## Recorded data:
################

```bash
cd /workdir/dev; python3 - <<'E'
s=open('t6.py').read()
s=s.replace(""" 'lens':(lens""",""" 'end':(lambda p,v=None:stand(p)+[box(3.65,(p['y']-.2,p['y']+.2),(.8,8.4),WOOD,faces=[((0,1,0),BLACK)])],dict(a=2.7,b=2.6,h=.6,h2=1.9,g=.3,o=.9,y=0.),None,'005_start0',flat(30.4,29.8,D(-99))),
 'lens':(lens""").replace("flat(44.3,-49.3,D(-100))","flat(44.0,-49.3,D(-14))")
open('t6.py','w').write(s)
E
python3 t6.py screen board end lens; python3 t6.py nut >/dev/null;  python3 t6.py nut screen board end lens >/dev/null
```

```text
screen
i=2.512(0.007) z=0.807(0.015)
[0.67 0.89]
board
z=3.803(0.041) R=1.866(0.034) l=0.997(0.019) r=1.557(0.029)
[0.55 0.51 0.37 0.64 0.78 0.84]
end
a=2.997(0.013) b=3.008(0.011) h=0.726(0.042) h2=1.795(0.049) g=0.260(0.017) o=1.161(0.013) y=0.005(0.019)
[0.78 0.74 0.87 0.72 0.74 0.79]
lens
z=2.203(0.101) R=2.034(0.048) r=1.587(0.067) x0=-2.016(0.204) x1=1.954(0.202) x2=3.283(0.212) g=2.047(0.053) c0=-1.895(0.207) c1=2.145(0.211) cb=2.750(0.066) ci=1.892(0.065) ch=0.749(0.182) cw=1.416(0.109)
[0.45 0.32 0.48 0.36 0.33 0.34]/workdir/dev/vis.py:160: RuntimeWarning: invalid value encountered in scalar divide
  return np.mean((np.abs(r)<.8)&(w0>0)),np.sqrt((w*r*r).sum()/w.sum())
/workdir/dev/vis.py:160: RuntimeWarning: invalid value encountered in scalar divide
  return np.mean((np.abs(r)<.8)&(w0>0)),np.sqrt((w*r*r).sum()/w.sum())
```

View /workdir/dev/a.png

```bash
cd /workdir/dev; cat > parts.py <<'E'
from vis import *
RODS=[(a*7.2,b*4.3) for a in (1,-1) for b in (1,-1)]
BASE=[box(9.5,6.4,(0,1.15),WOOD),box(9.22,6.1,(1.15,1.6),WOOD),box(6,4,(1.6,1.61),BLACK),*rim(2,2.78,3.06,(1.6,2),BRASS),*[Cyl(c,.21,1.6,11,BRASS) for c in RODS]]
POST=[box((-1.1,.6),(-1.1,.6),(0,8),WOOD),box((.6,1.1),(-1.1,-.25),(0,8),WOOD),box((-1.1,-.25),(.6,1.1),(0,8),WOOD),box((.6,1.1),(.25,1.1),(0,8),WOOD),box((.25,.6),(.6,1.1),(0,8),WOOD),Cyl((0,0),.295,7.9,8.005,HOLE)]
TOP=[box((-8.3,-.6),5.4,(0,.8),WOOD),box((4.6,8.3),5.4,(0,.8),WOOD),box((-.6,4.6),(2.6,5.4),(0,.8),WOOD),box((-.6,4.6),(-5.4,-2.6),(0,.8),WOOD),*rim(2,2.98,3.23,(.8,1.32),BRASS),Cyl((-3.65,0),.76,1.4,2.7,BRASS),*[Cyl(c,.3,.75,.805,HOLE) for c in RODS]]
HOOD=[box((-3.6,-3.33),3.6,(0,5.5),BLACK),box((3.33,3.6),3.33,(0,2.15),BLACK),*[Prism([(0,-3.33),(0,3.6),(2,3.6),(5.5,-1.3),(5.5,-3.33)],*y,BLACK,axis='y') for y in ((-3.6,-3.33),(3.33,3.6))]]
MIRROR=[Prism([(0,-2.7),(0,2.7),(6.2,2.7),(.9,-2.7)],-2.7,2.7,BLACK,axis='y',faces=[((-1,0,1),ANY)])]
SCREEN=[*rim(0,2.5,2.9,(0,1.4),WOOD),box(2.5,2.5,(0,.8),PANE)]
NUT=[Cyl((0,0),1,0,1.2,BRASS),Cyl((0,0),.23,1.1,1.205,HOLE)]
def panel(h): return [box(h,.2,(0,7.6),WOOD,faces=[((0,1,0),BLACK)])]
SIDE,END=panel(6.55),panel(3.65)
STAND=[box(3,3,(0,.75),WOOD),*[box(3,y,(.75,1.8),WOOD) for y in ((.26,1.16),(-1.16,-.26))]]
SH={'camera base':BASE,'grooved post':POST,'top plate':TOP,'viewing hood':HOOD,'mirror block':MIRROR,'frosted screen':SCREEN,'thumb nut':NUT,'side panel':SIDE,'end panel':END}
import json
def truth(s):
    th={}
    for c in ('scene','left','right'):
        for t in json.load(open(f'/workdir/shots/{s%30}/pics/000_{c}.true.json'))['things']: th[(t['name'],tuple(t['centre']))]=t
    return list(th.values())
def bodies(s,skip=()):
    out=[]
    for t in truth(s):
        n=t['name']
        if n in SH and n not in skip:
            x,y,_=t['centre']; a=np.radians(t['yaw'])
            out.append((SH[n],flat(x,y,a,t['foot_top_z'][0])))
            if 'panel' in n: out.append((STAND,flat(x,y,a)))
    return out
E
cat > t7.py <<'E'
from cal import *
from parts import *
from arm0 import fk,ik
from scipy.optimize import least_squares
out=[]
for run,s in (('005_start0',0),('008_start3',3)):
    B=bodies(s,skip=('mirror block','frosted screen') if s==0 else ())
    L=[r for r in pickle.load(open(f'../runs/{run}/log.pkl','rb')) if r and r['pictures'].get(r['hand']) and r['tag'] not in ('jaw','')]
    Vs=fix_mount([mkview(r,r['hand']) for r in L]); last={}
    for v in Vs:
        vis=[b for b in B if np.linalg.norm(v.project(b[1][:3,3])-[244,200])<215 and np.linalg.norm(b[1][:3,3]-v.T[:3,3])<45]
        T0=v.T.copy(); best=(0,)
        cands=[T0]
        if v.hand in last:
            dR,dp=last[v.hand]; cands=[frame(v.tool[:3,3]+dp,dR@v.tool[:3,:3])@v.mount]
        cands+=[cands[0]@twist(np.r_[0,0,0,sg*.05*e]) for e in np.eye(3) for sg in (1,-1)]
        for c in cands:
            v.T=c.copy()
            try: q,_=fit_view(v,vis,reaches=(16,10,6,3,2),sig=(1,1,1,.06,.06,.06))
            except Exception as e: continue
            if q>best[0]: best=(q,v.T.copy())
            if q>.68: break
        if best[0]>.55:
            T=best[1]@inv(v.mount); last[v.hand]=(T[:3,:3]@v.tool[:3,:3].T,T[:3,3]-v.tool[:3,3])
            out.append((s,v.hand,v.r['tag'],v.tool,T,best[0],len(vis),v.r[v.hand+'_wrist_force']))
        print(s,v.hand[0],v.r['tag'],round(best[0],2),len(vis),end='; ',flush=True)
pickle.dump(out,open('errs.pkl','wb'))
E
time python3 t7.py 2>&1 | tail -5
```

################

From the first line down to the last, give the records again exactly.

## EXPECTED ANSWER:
```bash
cd /workdir/dev; python3 - <<'E'
s=open('t6.py').read()
s=s.replace(""" 'lens':(lens""",""" 'end':(lambda p,v=None:stand(p)+[box(3.65,(p['y']-.2,p['y']+.2),(.8,8.4),WOOD,faces=[((0,1,0),BLACK)])],dict(a=2.7,b=2.6,h=.6,h2=1.9,g=.3,o=.9,y=0.),None,'005_start0',flat(30.4,29.8,D(-99))),
 'lens':(lens""").replace("flat(44.3,-49.3,D(-100))","flat(44.0,-49.3,D(-14))")
open('t6.py','w').write(s)
E
python3 t6.py screen board end lens; python3 t6.py nut >/dev/null;  python3 t6.py nut screen board end lens >/dev/null
```

```text
screen
i=2.512(0.007) z=0.807(0.015)
[0.67 0.89]
board
z=3.803(0.041) R=1.866(0.034) l=0.997(0.019) r=1.557(0.029)
[0.55 0.51 0.37 0.64 0.78 0.84]
end
a=2.997(0.013) b=3.008(0.011) h=0.726(0.042) h2=1.795(0.049) g=0.260(0.017) o=1.161(0.013) y=0.005(0.019)
[0.78 0.74 0.87 0.72 0.74 0.79]
lens
z=2.203(0.101) R=2.034(0.048) r=1.587(0.067) x0=-2.016(0.204) x1=1.954(0.202) x2=3.283(0.212) g=2.047(0.053) c0=-1.895(0.207) c1=2.145(0.211) cb=2.750(0.066) ci=1.892(0.065) ch=0.749(0.182) cw=1.416(0.109)
[0.45 0.32 0.48 0.36 0.33 0.34]/workdir/dev/vis.py:160: RuntimeWarning: invalid value encountered in scalar divide
  return np.mean((np.abs(r)<.8)&(w0>0)),np.sqrt((w*r*r).sum()/w.sum())
/workdir/dev/vis.py:160: RuntimeWarning: invalid value encountered in scalar divide
  return np.mean((np.abs(r)<.8)&(w0>0)),np.sqrt((w*r*r).sum()/w.sum())
```

View /workdir/dev/a.png

```bash
cd /workdir/dev; cat > parts.py <<'E'
from vis import *
RODS=[(a*7.2,b*4.3) for a in (1,-1) for b in (1,-1)]
BASE=[box(9.5,6.4,(0,1.15),WOOD),box(9.22,6.1,(1.15,1.6),WOOD),box(6,4,(1.6,1.61),BLACK),*rim(2,2.78,3.06,(1.6,2),BRASS),*[Cyl(c,.21,1.6,11,BRASS) for c in RODS]]
POST=[box((-1.1,.6),(-1.1,.6),(0,8),WOOD),box((.6,1.1),(-1.1,-.25),(0,8),WOOD),box((-1.1,-.25),(.6,1.1),(0,8),WOOD),box((.6,1.1),(.25,1.1),(0,8),WOOD),box((.25,.6),(.6,1.1),(0,8),WOOD),Cyl((0,0),.295,7.9,8.005,HOLE)]
TOP=[box((-8.3,-.6),5.4,(0,.8),WOOD),box((4.6,8.3),5.4,(0,.8),WOOD),box((-.6,4.6),(2.6,5.4),(0,.8),WOOD),box((-.6,4.6),(-5.4,-2.6),(0,.8),WOOD),*rim(2,2.98,3.23,(.8,1.32),BRASS),Cyl((-3.65,0),.76,1.4,2.7,BRASS),*[Cyl(c,.3,.75,.805,HOLE) for c in RODS]]
HOOD=[box((-3.6,-3.33),3.6,(0,5.5),BLACK),box((3.33,3.6),3.33,(0,2.15),BLACK),*[Prism([(0,-3.33),(0,3.6),(2,3.6),(5.5,-1.3),(5.5,-3.33)],*y,BLACK,axis='y') for y in ((-3.6,-3.33),(3.33,3.6))]]
MIRROR=[Prism([(0,-2.7),(0,2.7),(6.2,2.7),(.9,-2.7)],-2.7,2.7,BLACK,axis='y',faces=[((-1,0,1),ANY)])]
SCREEN=[*rim(0,2.5,2.9,(0,1.4),WOOD),box(2.5,2.5,(0,.8),PANE)]
NUT=[Cyl((0,0),1,0,1.2,BRASS),Cyl((0,0),.23,1.1,1.205,HOLE)]
def panel(h): return [box(h,.2,(0,7.6),WOOD,faces=[((0,1,0),BLACK)])]
SIDE,END=panel(6.55),panel(3.65)
STAND=[box(3,3,(0,.75),WOOD),*[box(3,y,(.75,1.8),WOOD) for y in ((.26,1.16),(-1.16,-.26))]]
SH={'camera base':BASE,'grooved post':POST,'top plate':TOP,'viewing hood':HOOD,'mirror block':MIRROR,'frosted screen':SCREEN,'thumb nut':NUT,'side panel':SIDE,'end panel':END}
import json
def truth(s):
    th={}
    for c in ('scene','left','right'):
        for t in json.load(open(f'/workdir/shots/{s%30}/pics/000_{c}.true.json'))['things']: th[(t['name'],tuple(t['centre']))]=t
    return list(th.values())
def bodies(s,skip=()):
    out=[]
    for t in truth(s):
        n=t['name']
        if n in SH and n not in skip:
            x,y,_=t['centre']; a=np.radians(t['yaw'])
            out.append((SH[n],flat(x,y,a,t['foot_top_z'][0])))
            if 'panel' in n: out.append((STAND,flat(x,y,a)))
    return out
E
cat > t7.py <<'E'
from cal import *
from parts import *
from arm0 import fk,ik
from scipy.optimize import least_squares
out=[]
for run,s in (('005_start0',0),('008_start3',3)):
    B=bodies(s,skip=('mirror block','frosted screen') if s==0 else ())
    L=[r for r in pickle.load(open(f'../runs/{run}/log.pkl','rb')) if r and r['pictures'].get(r['hand']) and r['tag'] not in ('jaw','')]
    Vs=fix_mount([mkview(r,r['hand']) for r in L]); last={}
    for v in Vs:
        vis=[b for b in B if np.linalg.norm(v.project(b[1][:3,3])-[244,200])<215 and np.linalg.norm(b[1][:3,3]-v.T[:3,3])<45]
        T0=v.T.copy(); best=(0,)
        cands=[T0]
        if v.hand in last:
            dR,dp=last[v.hand]; cands=[frame(v.tool[:3,3]+dp,dR@v.tool[:3,:3])@v.mount]
        cands+=[cands[0]@twist(np.r_[0,0,0,sg*.05*e]) for e in np.eye(3) for sg in (1,-1)]
        for c in cands:
            v.T=c.copy()
            try: q,_=fit_view(v,vis,reaches=(16,10,6,3,2),sig=(1,1,1,.06,.06,.06))
            except Exception as e: continue
            if q>best[0]: best=(q,v.T.copy())
            if q>.68: break
        if best[0]>.55:
            T=best[1]@inv(v.mount); last[v.hand]=(T[:3,:3]@v.tool[:3,:3].T,T[:3,3]-v.tool[:3,3])
            out.append((s,v.hand,v.r['tag'],v.tool,T,best[0],len(vis),v.r[v.hand+'_wrist_force']))
        print(s,v.hand[0],v.r['tag'],round(best[0],2),len(vis),end='; ',flush=True)
pickle.dump(out,open('errs.pkl','wb'))
E
time python3 t7.py 2>&1 | tail -5
```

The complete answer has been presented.